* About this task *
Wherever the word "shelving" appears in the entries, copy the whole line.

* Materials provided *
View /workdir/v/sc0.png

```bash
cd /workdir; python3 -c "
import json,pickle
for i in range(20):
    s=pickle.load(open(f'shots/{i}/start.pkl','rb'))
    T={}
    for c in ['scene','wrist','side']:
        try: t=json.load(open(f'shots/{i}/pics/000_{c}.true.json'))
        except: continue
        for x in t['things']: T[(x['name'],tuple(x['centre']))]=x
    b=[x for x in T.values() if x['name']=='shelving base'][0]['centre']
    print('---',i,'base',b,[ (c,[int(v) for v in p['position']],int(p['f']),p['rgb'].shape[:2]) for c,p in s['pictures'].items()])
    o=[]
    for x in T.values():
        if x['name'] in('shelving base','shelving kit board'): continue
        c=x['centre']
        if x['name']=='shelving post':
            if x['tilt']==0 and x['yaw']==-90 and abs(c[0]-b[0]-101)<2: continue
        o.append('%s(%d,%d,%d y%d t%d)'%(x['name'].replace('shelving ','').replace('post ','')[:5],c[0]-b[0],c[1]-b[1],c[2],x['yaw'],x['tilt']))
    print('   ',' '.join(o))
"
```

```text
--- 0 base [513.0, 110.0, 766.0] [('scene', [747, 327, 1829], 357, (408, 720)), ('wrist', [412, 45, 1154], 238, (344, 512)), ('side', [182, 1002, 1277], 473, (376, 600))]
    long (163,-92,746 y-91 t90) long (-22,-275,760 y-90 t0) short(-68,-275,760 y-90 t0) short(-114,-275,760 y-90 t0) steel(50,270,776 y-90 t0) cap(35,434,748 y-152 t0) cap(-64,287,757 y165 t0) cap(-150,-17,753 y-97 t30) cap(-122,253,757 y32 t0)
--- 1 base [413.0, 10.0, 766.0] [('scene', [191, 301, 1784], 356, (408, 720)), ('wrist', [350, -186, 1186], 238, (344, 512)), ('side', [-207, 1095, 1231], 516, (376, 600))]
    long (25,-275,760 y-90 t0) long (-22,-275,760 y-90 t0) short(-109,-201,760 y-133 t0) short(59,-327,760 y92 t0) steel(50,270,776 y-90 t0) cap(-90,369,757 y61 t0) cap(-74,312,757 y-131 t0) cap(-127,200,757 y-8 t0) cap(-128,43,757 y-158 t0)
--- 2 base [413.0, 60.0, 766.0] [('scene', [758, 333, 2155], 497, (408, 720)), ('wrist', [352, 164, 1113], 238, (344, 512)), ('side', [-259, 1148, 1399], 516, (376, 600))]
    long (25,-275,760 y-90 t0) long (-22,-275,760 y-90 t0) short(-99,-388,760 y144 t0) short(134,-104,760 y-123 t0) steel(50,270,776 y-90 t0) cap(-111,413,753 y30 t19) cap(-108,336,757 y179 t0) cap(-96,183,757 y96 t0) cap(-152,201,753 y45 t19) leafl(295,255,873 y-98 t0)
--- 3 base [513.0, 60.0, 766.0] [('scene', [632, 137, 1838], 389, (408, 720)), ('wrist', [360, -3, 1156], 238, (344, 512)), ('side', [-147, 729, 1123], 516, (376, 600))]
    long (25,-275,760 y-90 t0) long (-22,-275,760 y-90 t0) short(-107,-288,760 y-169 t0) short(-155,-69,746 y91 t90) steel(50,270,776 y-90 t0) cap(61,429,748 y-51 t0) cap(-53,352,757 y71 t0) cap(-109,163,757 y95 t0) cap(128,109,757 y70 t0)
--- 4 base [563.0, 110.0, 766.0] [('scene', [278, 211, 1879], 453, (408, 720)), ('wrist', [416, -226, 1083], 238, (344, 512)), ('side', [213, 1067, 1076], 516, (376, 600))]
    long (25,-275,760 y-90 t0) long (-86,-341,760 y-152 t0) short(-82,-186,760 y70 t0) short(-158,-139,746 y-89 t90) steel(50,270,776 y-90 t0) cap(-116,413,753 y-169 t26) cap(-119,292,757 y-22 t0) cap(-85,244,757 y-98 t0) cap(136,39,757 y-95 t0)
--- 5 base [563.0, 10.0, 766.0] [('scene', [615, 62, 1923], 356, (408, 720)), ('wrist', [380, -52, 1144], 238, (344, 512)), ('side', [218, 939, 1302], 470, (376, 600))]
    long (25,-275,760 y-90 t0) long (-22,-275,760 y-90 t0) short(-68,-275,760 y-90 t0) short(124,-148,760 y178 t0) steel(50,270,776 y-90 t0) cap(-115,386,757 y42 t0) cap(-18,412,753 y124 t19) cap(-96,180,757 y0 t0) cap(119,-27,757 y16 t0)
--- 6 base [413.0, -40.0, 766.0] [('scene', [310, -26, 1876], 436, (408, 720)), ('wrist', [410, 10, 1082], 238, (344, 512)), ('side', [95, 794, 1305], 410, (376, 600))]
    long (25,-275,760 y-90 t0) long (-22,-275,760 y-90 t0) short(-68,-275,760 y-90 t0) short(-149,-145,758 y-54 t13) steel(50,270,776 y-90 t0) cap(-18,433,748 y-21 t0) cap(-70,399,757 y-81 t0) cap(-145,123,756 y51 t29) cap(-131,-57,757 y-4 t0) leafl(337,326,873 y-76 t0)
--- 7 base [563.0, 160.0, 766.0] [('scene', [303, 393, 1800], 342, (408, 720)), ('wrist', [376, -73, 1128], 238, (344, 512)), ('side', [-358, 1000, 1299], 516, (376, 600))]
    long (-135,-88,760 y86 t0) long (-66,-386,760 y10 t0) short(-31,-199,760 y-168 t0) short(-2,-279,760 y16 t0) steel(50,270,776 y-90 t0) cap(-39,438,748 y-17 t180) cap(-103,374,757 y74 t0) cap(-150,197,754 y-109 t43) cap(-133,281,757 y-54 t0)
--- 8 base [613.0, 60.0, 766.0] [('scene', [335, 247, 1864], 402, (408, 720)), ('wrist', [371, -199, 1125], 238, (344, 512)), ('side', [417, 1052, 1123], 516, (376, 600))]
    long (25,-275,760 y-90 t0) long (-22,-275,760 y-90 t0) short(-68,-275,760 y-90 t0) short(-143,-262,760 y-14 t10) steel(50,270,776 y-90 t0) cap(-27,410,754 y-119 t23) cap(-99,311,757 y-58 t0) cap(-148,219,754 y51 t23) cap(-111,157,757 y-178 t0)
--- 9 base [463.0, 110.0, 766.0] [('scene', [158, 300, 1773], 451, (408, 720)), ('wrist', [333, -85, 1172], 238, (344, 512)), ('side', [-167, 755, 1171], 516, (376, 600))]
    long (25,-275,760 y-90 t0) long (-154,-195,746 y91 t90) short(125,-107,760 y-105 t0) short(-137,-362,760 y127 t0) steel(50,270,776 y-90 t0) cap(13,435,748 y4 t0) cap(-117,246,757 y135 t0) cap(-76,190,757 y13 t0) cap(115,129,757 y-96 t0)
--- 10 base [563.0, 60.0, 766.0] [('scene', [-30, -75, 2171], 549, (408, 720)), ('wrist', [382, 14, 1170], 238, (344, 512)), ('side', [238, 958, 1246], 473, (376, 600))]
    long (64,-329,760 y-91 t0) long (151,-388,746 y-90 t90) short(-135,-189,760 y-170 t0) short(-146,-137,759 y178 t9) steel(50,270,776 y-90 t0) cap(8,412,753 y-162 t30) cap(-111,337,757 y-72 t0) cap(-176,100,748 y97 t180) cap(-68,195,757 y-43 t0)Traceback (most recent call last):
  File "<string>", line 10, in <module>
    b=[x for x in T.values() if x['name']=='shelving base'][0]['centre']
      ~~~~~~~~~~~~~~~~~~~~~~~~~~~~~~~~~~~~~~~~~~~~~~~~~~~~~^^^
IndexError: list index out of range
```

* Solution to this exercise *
    b=[x for x in T.values() if x['name']=='shelving base'][0]['centre']
        if x['name'] in('shelving base','shelving kit board'): continue
        if x['name']=='shelving post':
        o.append('%s(%d,%d,%d y%d t%d)'%(x['name'].replace('shelving ','').replace('post ','')[:5],c[0]-b[0],c[1]-b[1],c[2],x['yaw'],x['tilt']))
    b=[x for x in T.values() if x['name']=='shelving base'][0]['centre']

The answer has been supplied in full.